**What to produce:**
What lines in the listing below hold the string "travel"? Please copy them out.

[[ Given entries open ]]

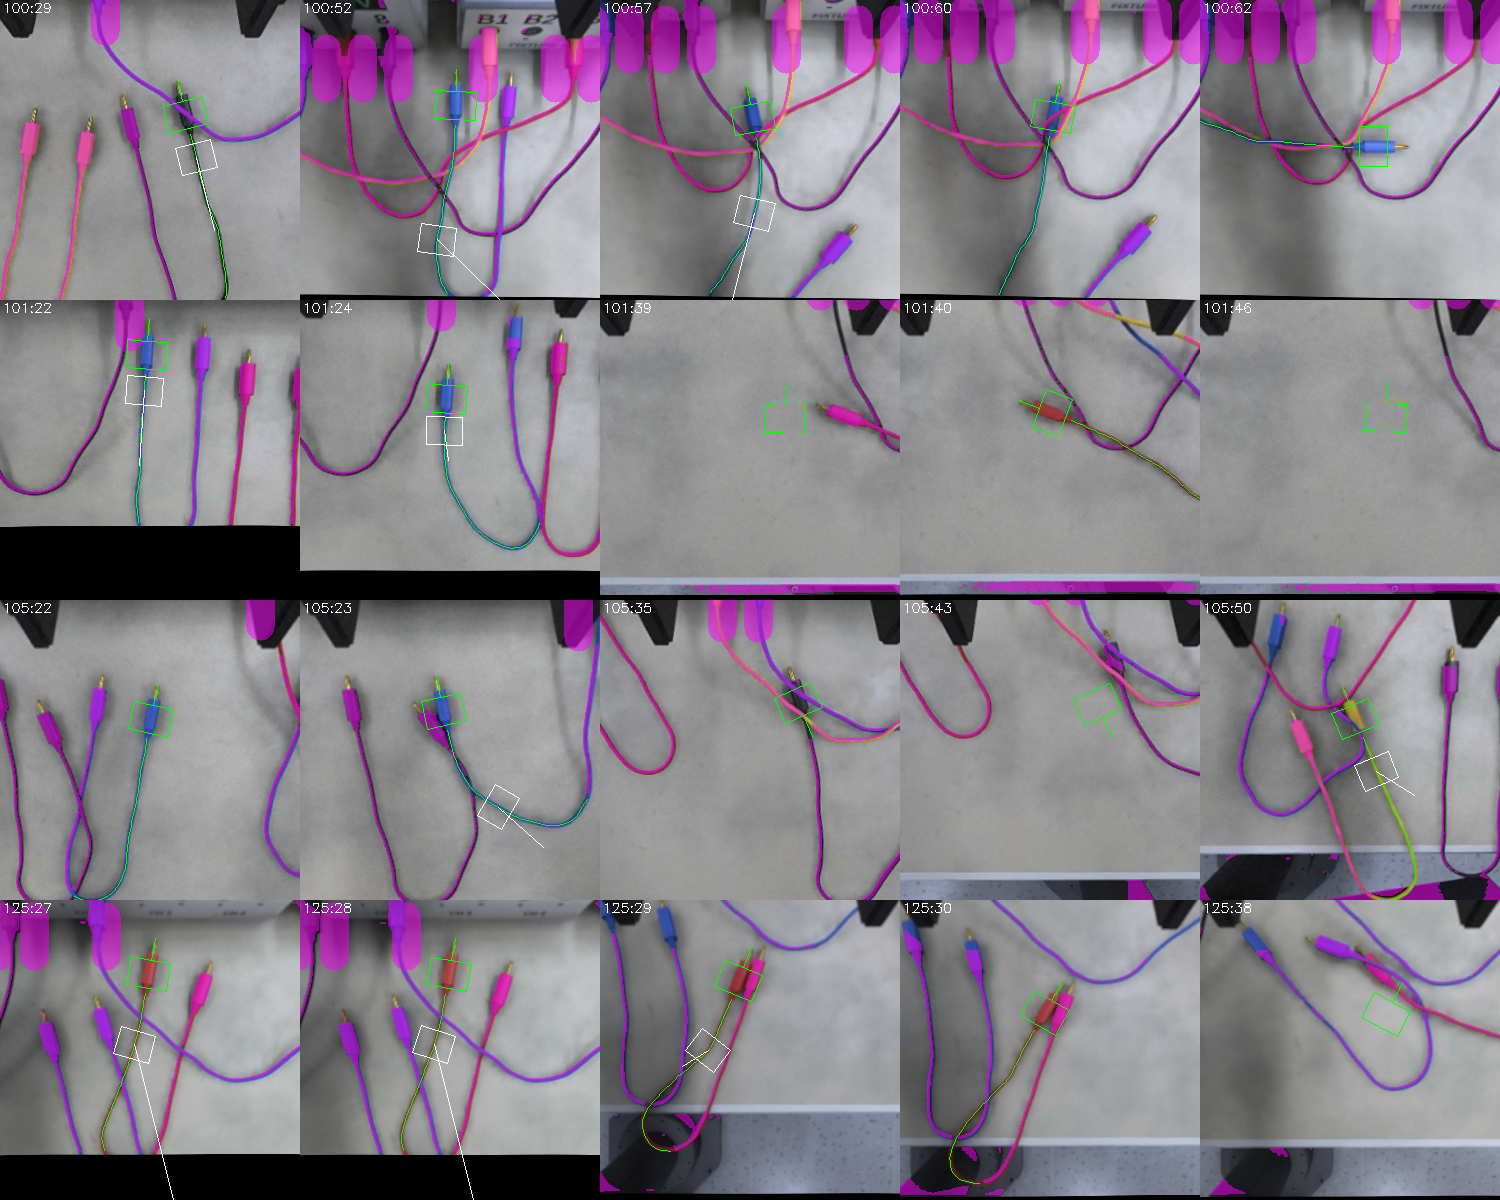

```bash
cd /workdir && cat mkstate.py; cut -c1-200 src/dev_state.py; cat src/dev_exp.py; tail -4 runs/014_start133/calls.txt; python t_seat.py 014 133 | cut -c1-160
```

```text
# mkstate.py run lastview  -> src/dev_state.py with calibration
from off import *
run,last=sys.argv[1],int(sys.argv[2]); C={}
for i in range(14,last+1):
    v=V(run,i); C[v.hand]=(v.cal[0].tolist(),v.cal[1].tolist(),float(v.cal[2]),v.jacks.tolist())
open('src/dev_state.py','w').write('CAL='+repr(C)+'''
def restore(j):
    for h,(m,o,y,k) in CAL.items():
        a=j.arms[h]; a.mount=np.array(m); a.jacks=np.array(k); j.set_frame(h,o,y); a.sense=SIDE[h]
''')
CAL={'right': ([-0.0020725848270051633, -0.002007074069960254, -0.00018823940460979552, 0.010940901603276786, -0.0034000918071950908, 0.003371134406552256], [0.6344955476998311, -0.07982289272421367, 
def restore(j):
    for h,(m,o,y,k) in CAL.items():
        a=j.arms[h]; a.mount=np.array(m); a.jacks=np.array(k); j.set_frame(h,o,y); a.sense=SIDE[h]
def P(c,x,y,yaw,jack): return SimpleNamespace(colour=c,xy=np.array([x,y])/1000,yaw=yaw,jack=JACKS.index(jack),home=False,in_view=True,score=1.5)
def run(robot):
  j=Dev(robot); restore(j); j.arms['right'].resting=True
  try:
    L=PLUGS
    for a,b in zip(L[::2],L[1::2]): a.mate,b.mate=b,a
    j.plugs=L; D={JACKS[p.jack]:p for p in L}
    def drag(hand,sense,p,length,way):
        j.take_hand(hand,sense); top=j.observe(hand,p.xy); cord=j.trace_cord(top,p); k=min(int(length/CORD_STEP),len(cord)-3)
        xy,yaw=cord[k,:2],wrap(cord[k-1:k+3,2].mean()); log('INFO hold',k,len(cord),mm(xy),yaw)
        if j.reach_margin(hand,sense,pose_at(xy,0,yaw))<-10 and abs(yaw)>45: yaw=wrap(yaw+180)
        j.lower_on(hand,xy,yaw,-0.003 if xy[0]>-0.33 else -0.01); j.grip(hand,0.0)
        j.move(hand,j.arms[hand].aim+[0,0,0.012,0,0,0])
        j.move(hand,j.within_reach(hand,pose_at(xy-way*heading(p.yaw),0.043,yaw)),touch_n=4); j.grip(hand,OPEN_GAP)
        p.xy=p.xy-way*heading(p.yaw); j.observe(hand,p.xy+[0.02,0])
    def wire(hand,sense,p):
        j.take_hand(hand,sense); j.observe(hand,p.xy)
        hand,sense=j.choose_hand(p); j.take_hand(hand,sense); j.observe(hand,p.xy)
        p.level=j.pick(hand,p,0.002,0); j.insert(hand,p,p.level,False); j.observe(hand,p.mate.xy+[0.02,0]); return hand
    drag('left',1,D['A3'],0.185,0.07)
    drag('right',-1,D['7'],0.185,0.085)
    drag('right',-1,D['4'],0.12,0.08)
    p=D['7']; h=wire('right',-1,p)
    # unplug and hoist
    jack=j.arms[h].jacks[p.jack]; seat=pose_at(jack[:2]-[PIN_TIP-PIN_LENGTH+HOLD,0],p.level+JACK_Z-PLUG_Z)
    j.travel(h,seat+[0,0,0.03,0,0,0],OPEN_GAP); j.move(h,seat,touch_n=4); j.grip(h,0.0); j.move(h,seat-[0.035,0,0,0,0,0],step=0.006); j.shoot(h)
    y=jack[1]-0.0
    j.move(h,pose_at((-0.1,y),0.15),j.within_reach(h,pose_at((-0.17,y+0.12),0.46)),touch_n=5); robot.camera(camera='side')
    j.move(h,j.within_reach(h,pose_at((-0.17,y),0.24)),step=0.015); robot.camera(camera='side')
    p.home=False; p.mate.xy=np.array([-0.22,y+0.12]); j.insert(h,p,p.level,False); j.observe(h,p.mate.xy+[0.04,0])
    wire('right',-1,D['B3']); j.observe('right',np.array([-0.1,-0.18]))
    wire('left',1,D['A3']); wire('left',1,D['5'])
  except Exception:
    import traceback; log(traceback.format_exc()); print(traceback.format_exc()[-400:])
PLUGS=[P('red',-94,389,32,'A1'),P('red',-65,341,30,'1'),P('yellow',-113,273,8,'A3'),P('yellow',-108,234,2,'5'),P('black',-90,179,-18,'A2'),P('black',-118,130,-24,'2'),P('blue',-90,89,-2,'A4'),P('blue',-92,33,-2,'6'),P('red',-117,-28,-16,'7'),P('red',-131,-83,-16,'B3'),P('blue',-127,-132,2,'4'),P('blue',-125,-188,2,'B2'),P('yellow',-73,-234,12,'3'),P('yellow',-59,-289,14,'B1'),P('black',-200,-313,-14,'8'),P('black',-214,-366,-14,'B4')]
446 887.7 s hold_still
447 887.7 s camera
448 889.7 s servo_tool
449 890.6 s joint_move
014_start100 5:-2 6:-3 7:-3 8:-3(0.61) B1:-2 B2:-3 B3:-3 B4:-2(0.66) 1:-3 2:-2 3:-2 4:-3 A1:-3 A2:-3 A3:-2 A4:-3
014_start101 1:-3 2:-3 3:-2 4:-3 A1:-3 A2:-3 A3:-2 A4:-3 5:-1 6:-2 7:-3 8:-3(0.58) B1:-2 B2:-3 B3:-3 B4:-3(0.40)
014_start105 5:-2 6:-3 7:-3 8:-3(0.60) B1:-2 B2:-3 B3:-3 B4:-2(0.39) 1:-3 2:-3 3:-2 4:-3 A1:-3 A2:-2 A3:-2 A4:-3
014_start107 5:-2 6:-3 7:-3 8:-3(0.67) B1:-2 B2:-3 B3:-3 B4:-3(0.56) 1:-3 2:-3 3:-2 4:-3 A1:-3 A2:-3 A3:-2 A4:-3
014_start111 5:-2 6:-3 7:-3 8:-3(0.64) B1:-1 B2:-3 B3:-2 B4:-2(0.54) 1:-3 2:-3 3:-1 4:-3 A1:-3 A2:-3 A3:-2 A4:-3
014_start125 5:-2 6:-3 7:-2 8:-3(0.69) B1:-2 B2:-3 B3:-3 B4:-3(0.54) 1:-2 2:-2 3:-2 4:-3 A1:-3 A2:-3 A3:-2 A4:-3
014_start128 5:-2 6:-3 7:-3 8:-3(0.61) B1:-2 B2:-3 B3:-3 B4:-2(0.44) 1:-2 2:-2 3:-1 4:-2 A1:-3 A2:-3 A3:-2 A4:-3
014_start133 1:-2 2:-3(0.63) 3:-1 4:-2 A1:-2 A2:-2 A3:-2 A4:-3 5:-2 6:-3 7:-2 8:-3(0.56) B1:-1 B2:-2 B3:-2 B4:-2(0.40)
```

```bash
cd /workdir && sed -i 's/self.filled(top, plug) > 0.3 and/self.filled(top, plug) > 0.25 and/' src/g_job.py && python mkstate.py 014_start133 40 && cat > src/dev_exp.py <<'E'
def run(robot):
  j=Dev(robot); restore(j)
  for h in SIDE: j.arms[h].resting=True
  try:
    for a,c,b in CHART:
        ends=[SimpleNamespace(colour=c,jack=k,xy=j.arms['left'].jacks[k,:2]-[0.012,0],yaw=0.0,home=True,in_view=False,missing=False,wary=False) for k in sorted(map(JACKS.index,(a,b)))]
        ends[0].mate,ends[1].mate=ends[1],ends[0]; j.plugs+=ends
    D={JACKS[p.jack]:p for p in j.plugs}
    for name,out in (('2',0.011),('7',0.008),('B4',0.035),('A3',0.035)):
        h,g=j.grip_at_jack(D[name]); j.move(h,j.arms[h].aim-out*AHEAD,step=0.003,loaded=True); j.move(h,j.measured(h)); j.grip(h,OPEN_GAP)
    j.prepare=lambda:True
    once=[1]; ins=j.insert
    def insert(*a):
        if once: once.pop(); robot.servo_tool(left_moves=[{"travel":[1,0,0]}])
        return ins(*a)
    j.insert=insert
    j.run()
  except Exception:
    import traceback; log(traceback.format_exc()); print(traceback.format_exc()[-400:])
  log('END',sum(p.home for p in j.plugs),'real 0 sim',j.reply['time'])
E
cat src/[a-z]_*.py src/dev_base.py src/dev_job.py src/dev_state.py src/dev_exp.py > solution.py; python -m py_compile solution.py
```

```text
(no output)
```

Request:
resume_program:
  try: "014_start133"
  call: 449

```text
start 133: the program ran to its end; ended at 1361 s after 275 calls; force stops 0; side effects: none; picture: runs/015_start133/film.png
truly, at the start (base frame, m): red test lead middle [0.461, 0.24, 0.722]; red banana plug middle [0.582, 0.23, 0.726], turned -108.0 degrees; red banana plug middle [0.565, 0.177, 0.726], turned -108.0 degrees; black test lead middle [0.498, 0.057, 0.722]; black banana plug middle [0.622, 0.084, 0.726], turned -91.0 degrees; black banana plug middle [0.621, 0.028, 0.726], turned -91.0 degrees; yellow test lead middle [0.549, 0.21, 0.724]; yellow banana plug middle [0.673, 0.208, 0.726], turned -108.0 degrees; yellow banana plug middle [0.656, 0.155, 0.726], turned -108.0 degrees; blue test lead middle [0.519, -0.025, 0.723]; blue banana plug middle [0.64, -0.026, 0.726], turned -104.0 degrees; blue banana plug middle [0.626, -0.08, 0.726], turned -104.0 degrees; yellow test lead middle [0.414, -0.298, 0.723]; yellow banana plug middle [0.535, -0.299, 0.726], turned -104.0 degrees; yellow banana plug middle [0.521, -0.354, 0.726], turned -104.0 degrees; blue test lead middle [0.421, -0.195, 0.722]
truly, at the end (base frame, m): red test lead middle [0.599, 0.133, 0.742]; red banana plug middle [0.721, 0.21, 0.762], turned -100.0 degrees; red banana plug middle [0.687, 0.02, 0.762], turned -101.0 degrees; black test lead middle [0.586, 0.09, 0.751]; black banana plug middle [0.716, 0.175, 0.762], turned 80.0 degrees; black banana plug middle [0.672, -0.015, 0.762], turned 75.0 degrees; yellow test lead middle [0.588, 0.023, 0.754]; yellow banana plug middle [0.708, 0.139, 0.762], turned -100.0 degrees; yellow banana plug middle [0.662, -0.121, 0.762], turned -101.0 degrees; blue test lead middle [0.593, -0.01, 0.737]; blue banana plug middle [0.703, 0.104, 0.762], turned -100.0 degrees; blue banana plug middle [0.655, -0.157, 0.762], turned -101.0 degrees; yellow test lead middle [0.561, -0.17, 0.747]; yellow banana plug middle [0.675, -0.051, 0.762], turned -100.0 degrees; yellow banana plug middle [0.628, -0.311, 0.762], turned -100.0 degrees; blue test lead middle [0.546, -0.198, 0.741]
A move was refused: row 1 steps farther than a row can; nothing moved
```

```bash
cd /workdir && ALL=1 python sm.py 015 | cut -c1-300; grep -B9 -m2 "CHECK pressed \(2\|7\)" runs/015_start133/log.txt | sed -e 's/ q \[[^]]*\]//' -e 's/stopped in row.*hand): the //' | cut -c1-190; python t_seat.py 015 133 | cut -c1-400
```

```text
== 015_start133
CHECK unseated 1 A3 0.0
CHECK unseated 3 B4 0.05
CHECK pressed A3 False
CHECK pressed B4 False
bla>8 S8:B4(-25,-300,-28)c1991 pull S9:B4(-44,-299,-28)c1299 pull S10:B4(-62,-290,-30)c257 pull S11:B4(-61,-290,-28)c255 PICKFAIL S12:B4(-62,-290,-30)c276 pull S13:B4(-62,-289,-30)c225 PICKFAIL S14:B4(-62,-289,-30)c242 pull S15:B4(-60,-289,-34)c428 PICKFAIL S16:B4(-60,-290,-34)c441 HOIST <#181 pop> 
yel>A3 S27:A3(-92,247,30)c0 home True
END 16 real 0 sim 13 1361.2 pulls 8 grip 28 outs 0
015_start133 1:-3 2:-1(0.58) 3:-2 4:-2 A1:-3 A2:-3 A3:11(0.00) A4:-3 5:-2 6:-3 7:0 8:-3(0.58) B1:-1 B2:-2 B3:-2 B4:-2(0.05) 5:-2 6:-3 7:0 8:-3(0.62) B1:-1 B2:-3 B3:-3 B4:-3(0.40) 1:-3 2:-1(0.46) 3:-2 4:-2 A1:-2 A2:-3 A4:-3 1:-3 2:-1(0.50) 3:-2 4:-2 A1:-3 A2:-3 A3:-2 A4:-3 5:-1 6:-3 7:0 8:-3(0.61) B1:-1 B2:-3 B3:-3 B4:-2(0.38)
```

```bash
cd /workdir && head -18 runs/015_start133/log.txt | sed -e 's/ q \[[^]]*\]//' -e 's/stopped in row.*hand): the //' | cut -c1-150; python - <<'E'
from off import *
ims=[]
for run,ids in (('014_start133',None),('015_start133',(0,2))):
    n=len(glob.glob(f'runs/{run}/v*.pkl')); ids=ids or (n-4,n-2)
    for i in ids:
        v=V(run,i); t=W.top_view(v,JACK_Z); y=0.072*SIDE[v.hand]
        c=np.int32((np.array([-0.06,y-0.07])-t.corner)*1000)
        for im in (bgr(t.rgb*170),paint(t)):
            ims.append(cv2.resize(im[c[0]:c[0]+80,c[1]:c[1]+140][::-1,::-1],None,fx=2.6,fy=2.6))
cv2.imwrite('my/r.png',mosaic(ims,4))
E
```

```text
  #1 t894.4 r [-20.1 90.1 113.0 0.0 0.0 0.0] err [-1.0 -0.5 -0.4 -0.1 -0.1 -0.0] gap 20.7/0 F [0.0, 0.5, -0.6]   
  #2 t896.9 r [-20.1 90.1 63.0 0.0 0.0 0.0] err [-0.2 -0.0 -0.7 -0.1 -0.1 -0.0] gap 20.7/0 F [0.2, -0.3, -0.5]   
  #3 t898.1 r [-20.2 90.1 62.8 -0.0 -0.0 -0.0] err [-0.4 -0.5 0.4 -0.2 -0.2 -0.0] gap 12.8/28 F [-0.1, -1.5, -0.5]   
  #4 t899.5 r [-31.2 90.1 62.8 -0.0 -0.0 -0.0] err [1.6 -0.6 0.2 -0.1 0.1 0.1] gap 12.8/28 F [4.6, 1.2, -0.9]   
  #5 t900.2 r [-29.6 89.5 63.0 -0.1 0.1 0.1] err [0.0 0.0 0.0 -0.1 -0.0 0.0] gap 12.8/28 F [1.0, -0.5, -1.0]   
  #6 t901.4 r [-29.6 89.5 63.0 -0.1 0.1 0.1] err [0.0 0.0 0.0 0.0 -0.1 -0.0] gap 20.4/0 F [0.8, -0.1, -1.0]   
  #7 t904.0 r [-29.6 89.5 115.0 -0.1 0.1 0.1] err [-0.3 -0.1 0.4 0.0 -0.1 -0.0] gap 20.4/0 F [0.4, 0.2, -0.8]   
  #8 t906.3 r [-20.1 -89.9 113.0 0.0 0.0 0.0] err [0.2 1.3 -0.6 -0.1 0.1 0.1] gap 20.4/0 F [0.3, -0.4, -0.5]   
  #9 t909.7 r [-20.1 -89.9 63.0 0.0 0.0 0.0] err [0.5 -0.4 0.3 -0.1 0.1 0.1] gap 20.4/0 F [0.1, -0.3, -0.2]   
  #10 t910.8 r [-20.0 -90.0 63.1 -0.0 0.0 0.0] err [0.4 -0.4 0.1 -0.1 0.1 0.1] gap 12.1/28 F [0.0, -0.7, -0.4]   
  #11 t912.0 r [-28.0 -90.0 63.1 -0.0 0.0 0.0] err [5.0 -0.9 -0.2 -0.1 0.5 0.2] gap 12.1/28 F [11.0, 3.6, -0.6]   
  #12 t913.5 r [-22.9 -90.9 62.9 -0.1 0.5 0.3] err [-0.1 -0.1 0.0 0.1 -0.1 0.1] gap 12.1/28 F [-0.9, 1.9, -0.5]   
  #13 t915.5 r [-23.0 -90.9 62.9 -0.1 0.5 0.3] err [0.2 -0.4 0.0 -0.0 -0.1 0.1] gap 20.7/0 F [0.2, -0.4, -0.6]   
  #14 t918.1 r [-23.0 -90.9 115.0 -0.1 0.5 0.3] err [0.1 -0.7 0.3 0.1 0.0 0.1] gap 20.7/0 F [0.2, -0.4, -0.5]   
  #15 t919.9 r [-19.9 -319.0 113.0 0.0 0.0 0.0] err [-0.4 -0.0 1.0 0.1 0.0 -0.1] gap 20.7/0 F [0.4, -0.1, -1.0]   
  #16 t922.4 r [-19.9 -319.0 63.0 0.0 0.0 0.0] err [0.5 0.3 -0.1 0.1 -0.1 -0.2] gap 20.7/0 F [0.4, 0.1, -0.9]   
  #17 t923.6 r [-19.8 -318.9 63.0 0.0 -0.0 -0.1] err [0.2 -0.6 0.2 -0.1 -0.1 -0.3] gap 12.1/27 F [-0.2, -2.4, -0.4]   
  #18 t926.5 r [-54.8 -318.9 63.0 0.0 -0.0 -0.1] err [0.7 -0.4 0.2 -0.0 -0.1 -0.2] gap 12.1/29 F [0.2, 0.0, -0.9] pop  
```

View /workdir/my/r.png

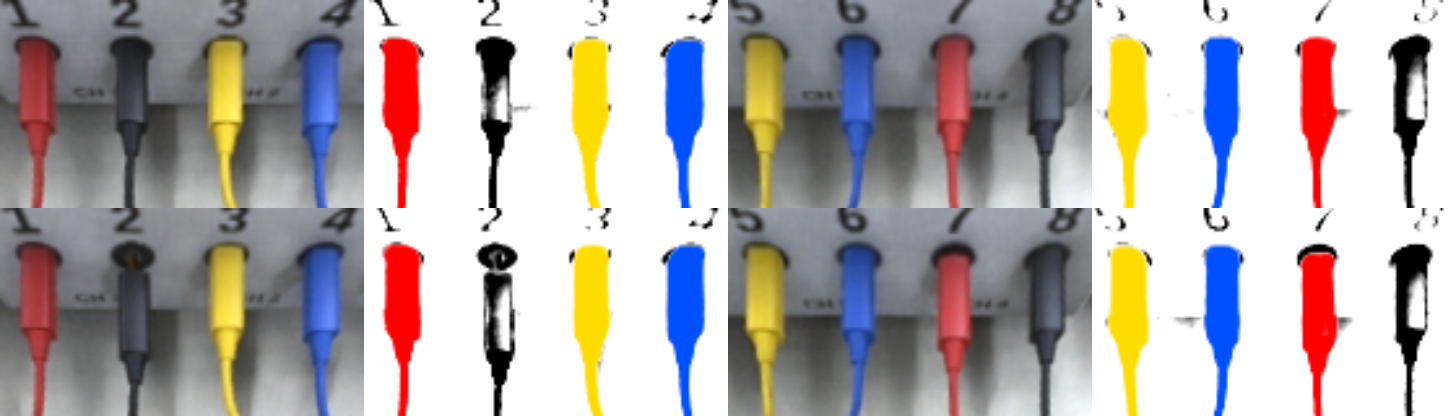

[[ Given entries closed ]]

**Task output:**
    j.travel(h,seat+[0,0,0.03,0,0,0],OPEN_GAP); j.move(h,seat,touch_n=4); j.grip(h,0.0); j.move(h,seat-[0.035,0,0,0,0,0],step=0.006); j.shoot(h)
        if once: once.pop(); robot.servo_tool(left_moves=[{"travel":[1,0,0]}])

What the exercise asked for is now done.